Panorama autarchico della Russia, quali sono i brand surrogati.
Da 2 anni a questa parte la Russia ha visto un’evoluzione (o involuzione) del suo sistema economico, le continue sanzioni la hanno portata a sviluppare un regime economico puramente autarchico, com’è naturale che sia. Questa teoria, semplice e lineare, prende il nome del “Self-Sufficiency”: come lo stoicismo in filosofia insegna la “autarkia” spirituale, ovvero il concetto di bastare a se stessi, similmente nel campo della scienza economica affrontiamo questo concetto.
Azione e reazione portano i paesi, suscettibili di sanzioni di terzi protagonisti, a voler ridurre la loro dipendenza spesso materiale, quindi la loro vulnerabilità; nel terzo millennio la guerra si è spostata su vertici economici, le sanzioni sono un modo di limitare l’accesso di una nazione a particolari tecnologie, risorse o materiali, la risposta strategica più comune è sempre stata l’autarchia economica, passando dall’Unione Sovietica, da Cuba in risposta agli embarghi statunitensi all’Iran che ha trovato nel settore energetico autoprodotte una risposta alle sanzioni internazionali (nel grafico di curva di crescita dell’autarchia, gli obiettivi chiave che storicamente emergono con maggior successo di autoproduzione sono sovranità alimentare e autosufficienza energetica).

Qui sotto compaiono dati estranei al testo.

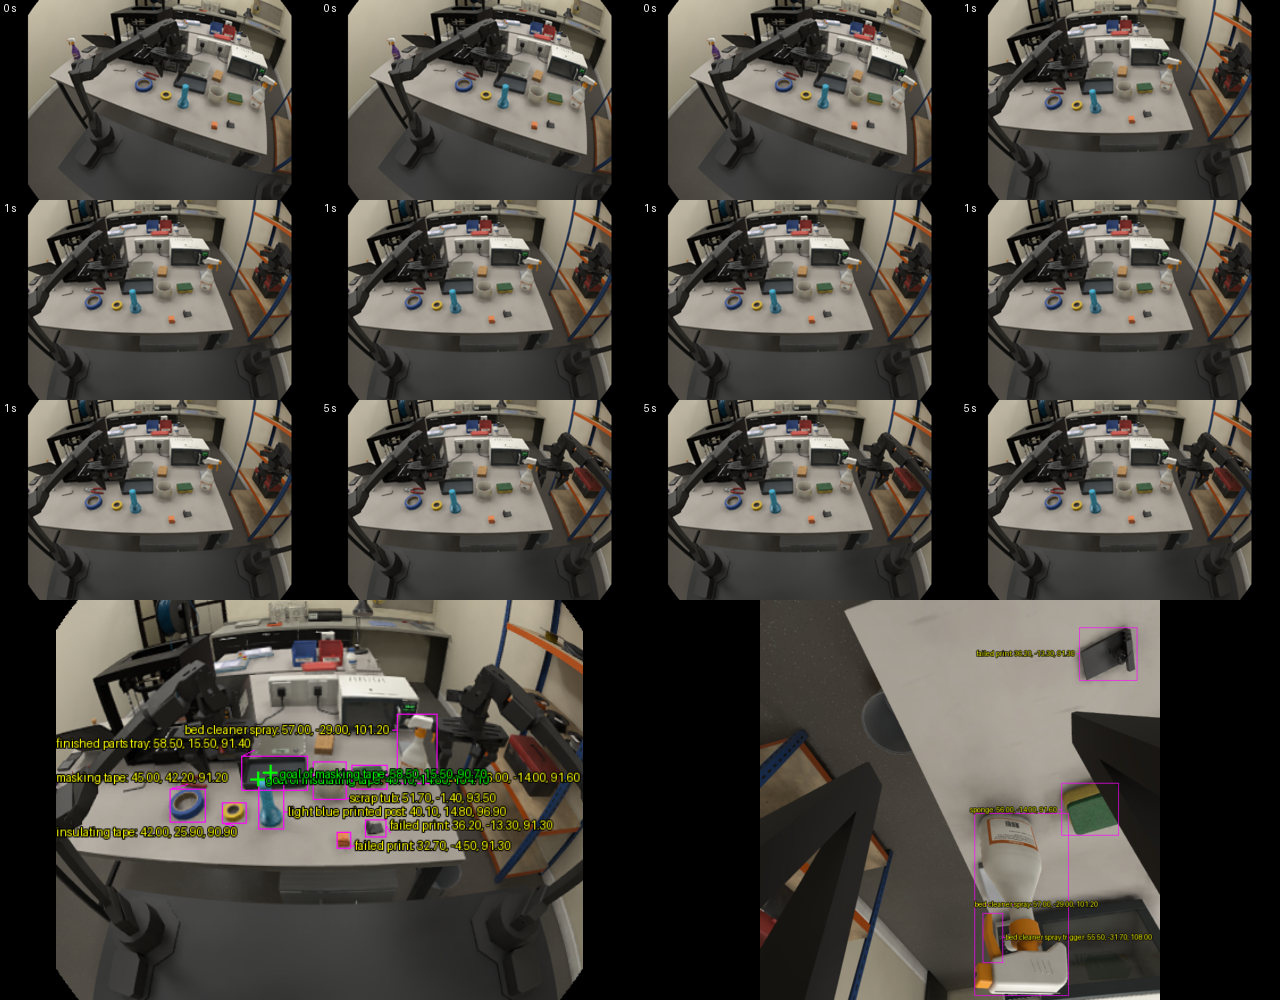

Così la Russia odierna, messa a dura prova dagli anni di guerra che intercorrono, dalle sanzioni e embarghi internazionali e, non ultimo per importanza, dai default del rublo, ha visto sviluppare un rafforzamento delle produzioni interne e di strette internazionali che coinvolgono il mondo orientale, non è una novità dapprima della guerra la nascita dell’EAUE, l’Unione Economica Eurasiatica che ha visto costruire una zona di libero scambio nei paesi dell’ex unione sovietica.
Questo meccanismo di difesa ha portato un’impennata nella crescita della produzione interna lorda, certo gli economisti si domandano se questo risultato basti per sovrastare i danni a lungo termine dell’isolamento.
Ecco che dopo la teoria ci concentriamo su un excursus di quello che è successo in Russia in questi anni: con il vento di guerra Putin ha instituito un oligarchia di fedelissimi i cui brand hanno saputo spazzare via i competitor d’oltreoceano, molti dei quali sono stati oggetto di discussione anche nel parlamento russo. Il primo McDonald’s ha aperto nel 1990, ed ha avuto vita relativamente breve se pensiamo che, ormai 3 anni fa, è stato completamente sostituito da “Zio Vanja”, lanciato nel 2022 con un focus diretto alla creazione di un marchio su scala nazionale.
Dopo la guerra e le sanzioni il marchio americano ha infatti sospeso le operazioni commerciali e ha venduto i ristoranti a una società russa, la “Sistema PBO”, la quale detiene una catena di ristoranti che si chiama “Vkusno i toschka”, che in russo significa “Buono e basta”.
Pure sulla branca digitale e tecnologica la Russia ci ha stupito, riuscendo a ricreare social network che non hanno nulla da invidiare a Facebook e Instagram di Meta, è Rossgram l’Instagram del Cremlino, RuTube l’alternativa a YouTube, Yandex al posto di Google e VKontakte il social clone di Facebook, tutte proprietà di bandiera.
Ecco che le imprese autoctone, spinte dall’efficienza con la quale l’industria russa sta affrontando questi anni difficili, sono così riuscite a spazzare via i nomi internazionali.